The easiest way is to just have one dcc.Location and to then utilize ctx to “keep ‘em separated.”

2 Likes

Hi @jinnyzor,

Thanks for the response! I’m still a little confused about how you would do it. I am trying to use ctx but it’s not working. Would it be possible to get a working solution? Thanks a lot!

@ray26,

Are you purposely trying to use index instead of pages?

With pages, you can use things like variable pathnames:

In which case, you could cater different layouts based upon the variable and it gets thrown into the layout.

Hi @jinnyzor,

If I use pages, there does not seem to be a way to replace all of the homepage’s contents with a new page’s contents. A new page’s contents seem to be only added to the homepage’s contents depending on where dash.page_container is defined. I want the homepage to be the login page where you can login as a reviewer/viewer or as an admin.
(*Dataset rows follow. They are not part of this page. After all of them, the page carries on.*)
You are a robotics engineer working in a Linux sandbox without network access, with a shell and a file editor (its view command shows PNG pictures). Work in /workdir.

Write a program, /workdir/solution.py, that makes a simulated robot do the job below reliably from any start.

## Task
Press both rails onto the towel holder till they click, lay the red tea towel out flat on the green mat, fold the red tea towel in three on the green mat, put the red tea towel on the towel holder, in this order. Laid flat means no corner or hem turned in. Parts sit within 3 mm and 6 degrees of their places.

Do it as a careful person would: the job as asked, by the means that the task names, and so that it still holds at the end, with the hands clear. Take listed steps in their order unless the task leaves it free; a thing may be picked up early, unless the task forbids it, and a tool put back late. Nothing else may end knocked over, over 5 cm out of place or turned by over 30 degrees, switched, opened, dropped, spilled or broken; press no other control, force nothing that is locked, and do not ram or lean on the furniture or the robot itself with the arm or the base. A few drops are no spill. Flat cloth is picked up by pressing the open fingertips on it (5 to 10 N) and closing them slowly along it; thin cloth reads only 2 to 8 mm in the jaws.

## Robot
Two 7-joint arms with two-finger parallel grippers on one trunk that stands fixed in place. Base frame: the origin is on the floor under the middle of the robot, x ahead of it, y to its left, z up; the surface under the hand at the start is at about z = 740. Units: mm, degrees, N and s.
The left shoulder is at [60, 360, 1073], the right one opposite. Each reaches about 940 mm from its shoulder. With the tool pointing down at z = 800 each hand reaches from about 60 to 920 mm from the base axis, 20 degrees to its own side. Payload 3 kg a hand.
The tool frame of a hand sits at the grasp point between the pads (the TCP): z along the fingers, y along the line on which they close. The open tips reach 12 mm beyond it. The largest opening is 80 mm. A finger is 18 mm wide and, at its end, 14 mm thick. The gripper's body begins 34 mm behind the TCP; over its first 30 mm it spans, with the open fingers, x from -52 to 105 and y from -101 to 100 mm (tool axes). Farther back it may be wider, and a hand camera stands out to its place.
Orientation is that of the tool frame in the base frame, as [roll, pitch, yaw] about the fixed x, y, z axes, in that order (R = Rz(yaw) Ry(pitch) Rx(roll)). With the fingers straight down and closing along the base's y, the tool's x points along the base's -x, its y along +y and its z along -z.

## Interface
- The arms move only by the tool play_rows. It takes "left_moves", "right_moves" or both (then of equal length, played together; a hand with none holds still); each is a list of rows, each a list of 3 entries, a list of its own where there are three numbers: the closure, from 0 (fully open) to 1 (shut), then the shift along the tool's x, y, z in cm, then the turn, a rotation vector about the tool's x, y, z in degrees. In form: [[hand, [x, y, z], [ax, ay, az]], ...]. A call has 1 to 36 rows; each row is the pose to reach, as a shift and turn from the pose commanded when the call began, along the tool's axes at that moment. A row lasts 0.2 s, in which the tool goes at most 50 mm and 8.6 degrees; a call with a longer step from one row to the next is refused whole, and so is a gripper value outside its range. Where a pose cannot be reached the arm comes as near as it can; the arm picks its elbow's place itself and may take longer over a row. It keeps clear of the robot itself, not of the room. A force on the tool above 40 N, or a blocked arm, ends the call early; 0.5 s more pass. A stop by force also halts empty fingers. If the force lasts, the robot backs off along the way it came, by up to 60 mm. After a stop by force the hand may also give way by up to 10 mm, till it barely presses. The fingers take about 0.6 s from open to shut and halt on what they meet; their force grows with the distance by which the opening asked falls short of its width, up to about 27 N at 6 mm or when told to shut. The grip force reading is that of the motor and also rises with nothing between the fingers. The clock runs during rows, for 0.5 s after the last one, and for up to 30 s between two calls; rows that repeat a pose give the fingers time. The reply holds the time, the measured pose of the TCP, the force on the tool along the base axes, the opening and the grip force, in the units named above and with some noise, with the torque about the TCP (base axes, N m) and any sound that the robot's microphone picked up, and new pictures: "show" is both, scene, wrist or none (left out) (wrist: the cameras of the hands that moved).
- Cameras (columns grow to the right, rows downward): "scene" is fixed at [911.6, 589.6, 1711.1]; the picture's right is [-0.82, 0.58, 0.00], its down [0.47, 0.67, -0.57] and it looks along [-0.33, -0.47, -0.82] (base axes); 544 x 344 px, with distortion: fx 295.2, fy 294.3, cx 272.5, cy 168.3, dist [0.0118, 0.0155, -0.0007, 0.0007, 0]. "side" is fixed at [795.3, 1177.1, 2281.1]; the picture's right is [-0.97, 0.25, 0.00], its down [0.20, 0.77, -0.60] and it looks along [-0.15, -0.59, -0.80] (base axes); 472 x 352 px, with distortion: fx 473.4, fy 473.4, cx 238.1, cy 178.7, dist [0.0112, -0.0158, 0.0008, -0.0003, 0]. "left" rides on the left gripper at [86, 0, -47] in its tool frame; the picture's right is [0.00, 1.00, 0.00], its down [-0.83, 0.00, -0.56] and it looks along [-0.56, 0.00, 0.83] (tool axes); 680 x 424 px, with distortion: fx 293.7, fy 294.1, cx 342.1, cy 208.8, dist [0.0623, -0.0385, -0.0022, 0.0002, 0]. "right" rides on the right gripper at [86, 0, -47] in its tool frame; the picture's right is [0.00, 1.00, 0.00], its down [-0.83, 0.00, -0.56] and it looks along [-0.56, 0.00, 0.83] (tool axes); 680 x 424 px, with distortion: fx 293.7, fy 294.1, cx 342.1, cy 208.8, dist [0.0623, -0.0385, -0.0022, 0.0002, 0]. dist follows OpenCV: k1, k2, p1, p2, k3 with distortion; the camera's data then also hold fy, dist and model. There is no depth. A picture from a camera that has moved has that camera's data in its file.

So the homepage should have two links - one for reviewer and one for admin. When the user clicks on “reviewer”, for example, I want everything in the homepage to be replaced with the reviewer page’s contents. The reviewer page should have a left-side navigation menu that has navlinks for different fruits let’s say. Clicking on different fruits should render different contents on the html.Div component right next to the left-side menu.

Would really appreciate your help!

@ray26,

There actually is a way to use pages for this, the navbar needs to become a function however.

When the page’s location is something other than /login or /logout and the nav’s children are blank, then you cater the navbar based upon who logged in. When it is /login or /logout, return an empty [] to the navbar.

I have an app that caters entirely different navs and layouts according to who is logged in. Mind you, I have it sitting behind a couple of flask templates for login and logout.